The Antiarrhythmics vs. Defibrillators (AVID) Trial enrolled patients with a history of life-threatening abnormal heart rhythm involving the ventricles, the pumping chambers of the heart.

Half the participants had a dangerously chaotic rhythm called ventricular fibrillation (VF), while the other half had a serious ventricular tachycardia (VT) – a too-fast heart beat originating from rapid electrical impulses in the ventricles.

Of the estimated 350,000 sudden cardiac deaths that occur in the United States each year, most are believed to be due to these two conditions. Heart attack and cardiomyopathy (heart muscle disease) are common causes of VF and VT.

In the AVID trial, patients were randomly assigned to be treated with either antiarrhythmic drugs or with an ICD.

An ICD recognizes dangerous arrhythmias and works to restore a normal rhythm by pacing the heart or delivering an electric shock. It is implanted beneath the skin in the chest and is attached to the heart with leads.

After one year, patients in the ICD group experienced a nearly 38 percent reduction in deaths compared to the group of patients who were treated with medication.
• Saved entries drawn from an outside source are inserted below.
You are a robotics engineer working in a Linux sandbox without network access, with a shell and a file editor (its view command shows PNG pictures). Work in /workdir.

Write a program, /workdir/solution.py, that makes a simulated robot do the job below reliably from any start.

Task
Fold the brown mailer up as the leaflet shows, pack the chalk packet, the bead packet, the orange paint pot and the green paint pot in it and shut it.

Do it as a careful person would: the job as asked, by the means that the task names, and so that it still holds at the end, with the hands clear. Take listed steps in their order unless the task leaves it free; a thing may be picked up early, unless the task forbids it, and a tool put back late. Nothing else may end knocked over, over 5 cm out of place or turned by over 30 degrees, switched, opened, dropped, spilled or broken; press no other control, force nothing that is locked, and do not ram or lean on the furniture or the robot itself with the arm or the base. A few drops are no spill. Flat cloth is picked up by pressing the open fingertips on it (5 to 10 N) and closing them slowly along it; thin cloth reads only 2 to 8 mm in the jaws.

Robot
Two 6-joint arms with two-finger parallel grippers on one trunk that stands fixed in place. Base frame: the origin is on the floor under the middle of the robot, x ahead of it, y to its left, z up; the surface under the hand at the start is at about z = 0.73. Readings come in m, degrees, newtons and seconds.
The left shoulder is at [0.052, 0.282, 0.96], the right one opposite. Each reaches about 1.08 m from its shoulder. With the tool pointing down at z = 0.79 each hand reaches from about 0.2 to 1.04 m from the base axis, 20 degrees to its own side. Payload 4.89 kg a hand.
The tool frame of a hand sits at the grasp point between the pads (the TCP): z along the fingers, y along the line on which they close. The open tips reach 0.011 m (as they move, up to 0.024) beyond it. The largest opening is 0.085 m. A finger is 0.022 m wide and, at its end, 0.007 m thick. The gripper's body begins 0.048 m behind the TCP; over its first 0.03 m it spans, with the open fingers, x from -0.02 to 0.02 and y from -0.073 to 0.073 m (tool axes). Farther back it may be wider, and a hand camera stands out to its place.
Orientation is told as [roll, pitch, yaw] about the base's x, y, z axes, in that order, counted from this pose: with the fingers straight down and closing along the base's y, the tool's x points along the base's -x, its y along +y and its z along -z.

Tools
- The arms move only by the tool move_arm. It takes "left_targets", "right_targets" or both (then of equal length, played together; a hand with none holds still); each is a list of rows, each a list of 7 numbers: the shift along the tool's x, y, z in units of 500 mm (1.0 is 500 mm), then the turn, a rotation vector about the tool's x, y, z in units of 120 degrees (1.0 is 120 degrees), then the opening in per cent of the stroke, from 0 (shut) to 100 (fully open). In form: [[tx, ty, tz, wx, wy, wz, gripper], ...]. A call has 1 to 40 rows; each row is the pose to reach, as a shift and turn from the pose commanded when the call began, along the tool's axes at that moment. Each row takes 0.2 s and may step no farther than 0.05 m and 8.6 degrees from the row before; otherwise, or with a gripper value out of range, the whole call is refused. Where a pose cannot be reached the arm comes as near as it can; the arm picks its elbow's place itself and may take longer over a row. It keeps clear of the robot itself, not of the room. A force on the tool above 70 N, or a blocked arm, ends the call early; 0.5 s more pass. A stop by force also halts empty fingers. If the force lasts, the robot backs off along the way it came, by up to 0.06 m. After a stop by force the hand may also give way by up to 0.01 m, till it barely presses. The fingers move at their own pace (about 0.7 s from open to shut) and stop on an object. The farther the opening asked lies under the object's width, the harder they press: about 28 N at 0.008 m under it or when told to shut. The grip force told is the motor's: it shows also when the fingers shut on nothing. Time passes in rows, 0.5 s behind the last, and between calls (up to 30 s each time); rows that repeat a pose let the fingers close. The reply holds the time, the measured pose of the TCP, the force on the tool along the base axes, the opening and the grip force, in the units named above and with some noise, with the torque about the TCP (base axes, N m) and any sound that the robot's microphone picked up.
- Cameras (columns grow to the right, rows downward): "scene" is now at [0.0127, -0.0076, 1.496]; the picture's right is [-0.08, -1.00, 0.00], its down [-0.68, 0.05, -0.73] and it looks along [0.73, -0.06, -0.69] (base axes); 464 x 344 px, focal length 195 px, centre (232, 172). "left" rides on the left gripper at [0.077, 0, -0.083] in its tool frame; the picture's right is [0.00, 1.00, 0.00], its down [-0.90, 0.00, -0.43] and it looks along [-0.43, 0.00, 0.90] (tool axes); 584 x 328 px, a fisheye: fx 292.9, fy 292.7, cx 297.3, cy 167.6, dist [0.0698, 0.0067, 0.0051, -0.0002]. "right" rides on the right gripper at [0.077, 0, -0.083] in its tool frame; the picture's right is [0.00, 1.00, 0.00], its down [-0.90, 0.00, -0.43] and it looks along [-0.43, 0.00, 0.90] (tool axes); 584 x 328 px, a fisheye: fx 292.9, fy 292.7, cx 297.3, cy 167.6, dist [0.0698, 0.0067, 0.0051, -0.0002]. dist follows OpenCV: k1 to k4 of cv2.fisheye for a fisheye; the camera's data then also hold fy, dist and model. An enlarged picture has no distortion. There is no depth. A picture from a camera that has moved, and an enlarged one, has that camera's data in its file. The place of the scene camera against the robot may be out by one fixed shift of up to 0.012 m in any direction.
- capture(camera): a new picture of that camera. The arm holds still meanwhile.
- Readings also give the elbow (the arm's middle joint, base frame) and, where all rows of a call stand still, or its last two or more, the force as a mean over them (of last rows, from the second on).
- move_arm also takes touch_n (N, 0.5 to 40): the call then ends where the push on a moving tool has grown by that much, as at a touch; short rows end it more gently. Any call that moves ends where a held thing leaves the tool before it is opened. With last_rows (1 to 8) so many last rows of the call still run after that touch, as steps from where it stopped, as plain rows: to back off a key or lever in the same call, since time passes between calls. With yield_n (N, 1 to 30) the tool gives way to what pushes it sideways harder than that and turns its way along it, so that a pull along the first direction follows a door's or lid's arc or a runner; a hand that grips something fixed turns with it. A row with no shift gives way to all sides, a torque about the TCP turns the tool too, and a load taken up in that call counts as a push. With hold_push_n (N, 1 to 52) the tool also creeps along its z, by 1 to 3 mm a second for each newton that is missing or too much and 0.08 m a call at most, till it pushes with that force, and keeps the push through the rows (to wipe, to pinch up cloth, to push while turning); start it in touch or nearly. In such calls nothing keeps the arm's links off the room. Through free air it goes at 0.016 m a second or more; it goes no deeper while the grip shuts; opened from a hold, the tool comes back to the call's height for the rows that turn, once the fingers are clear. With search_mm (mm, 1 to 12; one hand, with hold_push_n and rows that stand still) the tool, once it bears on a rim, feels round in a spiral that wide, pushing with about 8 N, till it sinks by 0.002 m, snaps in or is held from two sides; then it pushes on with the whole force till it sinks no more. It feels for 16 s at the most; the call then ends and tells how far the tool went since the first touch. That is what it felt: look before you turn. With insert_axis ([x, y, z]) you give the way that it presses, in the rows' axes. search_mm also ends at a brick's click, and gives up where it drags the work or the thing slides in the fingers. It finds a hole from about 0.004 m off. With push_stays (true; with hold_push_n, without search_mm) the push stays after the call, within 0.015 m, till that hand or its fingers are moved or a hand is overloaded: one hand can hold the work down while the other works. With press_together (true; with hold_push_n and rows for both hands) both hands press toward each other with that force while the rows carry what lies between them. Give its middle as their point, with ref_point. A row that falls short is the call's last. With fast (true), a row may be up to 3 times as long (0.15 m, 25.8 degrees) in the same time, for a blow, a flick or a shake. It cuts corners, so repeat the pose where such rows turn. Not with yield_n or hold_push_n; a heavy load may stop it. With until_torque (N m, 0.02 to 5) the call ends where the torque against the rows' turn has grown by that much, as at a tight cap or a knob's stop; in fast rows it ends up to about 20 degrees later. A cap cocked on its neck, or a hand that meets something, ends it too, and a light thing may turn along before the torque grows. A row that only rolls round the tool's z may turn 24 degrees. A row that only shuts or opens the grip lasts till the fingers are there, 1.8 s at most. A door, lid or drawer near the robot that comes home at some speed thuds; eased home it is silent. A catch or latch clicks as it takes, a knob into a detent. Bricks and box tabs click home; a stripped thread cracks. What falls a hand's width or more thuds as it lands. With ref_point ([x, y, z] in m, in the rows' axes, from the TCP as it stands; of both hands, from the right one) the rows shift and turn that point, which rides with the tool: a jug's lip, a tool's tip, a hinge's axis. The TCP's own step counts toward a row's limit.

In the second and third years, the ICD group had about a 25 percent reduction in deaths.

"Even though the relative benefit for the implantable defibrillators compared to drugs declined over time, the difference between the two treatment strategies – even at three years – was still very significant," Dr. Claude Lenfant, director of the National Heart, Lung and Blood Institute, said in the news release.

The trial initially was designed to recruit 1,200 patients, but the Data and Safety Monitoring Board recommended that the study be stopped on April 7, after only 1,016 patients had been enrolled.

Enrollment of new patients stopped immediately, and the data were presented to AVID investigators on April 9-10. At that time, investigators began informing participants of the results.

A clinical trial is designed to have periodic review of the data so that the trial can be stopped as soon as the objective is reached, Wathen said.

The results of the AVID trial illustrate the need for randomized clinical trials to determine the best therapy, Wathen said.

"Prior to this study, many physicians thought they knew what was best, and we now know that half of them were wrong," Wathen said. "Before the trial began, a poll of cardiologists was conducted that found about half of them believed that drugs would be more effective than the device. So this points up the extreme importance of randomized clinical trials."